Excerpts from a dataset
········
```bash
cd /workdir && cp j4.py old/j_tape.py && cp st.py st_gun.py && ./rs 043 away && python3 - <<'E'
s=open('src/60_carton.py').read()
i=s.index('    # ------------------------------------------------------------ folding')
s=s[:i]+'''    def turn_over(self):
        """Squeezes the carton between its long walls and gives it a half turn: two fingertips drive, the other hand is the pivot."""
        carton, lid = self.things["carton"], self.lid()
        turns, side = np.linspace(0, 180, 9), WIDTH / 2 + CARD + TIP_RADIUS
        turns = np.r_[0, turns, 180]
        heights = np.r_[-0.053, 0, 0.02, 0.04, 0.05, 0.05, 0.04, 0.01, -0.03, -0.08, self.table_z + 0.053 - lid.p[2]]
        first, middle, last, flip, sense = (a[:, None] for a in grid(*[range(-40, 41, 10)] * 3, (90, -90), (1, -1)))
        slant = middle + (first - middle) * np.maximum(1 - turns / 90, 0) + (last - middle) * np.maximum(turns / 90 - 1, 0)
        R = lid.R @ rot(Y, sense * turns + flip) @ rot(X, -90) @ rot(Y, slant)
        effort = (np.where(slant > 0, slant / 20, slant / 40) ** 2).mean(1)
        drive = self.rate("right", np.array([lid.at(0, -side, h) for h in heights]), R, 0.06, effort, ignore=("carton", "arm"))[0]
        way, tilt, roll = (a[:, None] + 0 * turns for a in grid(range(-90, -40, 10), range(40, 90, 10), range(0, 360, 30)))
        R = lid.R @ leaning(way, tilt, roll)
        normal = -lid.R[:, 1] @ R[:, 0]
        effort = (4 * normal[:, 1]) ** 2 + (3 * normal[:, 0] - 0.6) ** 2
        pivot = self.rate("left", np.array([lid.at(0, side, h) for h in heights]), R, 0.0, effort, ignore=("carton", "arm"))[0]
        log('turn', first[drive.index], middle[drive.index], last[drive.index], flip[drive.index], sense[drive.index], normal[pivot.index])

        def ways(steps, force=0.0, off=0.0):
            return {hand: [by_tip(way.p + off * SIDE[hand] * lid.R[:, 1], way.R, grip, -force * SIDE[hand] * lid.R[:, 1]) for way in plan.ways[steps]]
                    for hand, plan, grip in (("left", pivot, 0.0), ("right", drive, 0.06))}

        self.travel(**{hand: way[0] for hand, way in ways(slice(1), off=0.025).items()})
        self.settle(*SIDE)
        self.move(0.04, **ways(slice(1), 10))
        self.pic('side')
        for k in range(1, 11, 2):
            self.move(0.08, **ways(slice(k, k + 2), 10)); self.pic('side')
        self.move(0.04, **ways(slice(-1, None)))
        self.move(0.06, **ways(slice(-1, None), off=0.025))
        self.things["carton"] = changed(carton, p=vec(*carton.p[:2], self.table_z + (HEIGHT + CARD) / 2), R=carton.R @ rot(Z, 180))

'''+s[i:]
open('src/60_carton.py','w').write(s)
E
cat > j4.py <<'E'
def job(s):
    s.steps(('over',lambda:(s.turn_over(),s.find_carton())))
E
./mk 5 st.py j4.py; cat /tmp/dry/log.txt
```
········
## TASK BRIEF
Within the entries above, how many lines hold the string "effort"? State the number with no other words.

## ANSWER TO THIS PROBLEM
4